Number 3 is nominal. It’s observation coupled with loving action. We should remember that the kingdom of God is not a matter of being right and calling others out at every chance, but rather of doing the right thing and being joyous and peaceful in the Spirit.  (Rom 14:17)

We often start judging unto condemnation when we start trying to “read between the lines to find the rules.”  One such rule might be, “any drinking of alcohol is sin.” Focusing on “regulations such as “don’t touch, don’t taste, don’t handle”, or judging someone for which days they celebrate as holy (Col 2:16-23) sounds righteous, as if we are offering acceptable “service,” but they’re the wrong things to focus on—these things are just “worldly teachings” and are “precepts of men” (same passage).

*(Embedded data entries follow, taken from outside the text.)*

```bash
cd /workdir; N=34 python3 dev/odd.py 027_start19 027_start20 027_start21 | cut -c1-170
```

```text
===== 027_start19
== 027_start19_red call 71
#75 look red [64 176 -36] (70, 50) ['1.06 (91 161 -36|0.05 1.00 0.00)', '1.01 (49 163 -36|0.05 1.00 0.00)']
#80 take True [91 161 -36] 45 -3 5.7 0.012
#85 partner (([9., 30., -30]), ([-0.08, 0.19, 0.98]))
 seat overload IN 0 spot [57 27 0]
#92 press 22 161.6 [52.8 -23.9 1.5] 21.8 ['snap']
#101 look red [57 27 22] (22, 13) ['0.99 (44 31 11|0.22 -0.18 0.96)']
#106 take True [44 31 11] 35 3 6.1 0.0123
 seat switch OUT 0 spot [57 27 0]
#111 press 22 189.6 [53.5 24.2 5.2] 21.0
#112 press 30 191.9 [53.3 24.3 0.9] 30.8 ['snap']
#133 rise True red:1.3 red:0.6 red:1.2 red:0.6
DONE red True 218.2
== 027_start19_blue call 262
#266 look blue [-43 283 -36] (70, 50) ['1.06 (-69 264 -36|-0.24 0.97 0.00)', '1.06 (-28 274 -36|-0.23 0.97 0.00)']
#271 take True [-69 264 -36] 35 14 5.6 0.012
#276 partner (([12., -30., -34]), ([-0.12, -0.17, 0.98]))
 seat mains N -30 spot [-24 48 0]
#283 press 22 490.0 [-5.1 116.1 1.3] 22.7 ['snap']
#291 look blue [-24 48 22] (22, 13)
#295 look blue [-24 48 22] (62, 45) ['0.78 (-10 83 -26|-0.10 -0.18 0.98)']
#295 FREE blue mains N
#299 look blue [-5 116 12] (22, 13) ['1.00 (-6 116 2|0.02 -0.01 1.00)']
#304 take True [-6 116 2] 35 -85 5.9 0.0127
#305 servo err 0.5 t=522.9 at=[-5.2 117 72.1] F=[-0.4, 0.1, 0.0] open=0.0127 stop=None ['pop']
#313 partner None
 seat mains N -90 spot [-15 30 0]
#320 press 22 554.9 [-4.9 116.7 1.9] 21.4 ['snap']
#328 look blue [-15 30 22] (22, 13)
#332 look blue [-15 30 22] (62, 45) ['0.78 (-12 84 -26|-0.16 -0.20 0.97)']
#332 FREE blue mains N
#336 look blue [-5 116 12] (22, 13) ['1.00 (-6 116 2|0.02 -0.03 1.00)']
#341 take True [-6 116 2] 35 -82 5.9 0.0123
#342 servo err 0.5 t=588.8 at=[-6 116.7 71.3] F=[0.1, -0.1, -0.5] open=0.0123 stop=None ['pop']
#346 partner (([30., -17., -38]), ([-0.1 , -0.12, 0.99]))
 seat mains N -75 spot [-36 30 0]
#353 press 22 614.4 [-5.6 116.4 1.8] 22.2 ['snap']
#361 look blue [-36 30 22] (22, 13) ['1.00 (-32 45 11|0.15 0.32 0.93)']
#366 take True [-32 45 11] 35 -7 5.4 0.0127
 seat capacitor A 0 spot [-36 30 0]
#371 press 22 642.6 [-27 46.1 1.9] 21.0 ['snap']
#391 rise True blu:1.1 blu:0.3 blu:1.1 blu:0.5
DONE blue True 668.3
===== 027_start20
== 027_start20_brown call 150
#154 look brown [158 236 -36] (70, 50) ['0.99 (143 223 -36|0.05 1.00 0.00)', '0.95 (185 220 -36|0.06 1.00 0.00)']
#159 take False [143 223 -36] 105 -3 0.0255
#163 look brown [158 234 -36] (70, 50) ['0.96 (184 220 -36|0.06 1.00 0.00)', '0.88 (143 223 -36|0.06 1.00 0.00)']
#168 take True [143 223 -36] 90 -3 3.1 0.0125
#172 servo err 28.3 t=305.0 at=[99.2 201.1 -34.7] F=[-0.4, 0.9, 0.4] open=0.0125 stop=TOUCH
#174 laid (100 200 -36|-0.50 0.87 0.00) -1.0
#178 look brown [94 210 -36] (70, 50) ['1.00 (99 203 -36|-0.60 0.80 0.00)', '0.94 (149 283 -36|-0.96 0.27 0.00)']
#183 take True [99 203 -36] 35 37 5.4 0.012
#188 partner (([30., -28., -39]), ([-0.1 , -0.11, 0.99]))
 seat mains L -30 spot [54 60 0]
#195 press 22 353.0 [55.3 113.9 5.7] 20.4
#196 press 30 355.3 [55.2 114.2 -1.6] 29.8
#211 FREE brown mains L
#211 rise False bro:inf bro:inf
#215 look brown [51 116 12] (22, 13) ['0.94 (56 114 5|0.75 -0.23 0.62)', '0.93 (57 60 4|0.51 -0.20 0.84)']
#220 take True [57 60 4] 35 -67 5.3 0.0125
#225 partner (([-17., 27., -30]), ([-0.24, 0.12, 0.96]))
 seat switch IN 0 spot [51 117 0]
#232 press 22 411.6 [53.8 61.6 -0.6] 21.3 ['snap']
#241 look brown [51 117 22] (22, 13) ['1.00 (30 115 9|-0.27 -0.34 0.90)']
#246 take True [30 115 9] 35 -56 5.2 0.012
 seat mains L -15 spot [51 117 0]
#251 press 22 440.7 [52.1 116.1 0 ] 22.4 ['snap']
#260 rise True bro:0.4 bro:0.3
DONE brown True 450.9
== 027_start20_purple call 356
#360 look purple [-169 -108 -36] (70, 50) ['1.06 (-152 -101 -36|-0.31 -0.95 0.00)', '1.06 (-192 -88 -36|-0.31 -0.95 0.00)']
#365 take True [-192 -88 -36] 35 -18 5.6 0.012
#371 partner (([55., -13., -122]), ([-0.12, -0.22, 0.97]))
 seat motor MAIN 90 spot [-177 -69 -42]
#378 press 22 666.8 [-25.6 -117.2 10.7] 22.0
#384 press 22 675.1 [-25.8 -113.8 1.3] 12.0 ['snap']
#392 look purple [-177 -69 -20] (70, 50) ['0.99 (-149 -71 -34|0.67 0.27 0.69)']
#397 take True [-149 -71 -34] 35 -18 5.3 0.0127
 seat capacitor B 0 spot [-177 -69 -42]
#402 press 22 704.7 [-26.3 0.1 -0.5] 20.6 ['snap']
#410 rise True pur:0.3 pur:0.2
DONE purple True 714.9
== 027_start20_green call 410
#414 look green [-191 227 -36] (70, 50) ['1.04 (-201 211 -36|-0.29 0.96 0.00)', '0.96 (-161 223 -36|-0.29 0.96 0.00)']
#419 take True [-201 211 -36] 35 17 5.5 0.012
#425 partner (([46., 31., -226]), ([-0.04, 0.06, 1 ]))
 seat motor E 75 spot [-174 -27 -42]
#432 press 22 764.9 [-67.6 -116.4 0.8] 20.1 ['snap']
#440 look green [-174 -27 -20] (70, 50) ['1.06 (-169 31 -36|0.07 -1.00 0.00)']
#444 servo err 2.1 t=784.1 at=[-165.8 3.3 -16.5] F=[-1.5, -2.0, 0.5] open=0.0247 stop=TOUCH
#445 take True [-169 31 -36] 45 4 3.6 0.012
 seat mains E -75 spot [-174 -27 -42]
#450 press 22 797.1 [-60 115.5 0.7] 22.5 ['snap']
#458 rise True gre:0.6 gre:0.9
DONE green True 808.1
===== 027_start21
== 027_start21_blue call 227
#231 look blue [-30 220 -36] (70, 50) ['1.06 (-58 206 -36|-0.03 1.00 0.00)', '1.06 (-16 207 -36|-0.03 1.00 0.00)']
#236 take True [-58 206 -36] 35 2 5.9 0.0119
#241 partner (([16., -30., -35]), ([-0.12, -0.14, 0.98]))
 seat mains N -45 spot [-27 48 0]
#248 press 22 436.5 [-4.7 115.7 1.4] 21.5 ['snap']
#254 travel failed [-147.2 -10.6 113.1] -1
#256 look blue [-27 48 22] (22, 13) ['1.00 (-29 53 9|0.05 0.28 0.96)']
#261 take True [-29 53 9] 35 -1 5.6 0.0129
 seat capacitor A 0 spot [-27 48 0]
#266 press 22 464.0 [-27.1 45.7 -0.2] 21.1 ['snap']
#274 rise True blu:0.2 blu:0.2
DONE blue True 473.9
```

It is important to make sure that we do not use our free will to try to bind rules that we’ve made up on others, teaching them as doctrine, because in doing so we are participating in vain, empty reverence. (Matt 15:9)

The kingdom of God is not about finding rules buried “between the lines” and then judging brothers for not honoring the rules you’ve “found.” It’s about righteousness and peace and joy in the Holy Spirit. It’s not about keeping the letter of the law, but the Spirit—Paul believes this point is so important he says it over and over (Rom 2:29; 7:6; 2 Cor 3:6).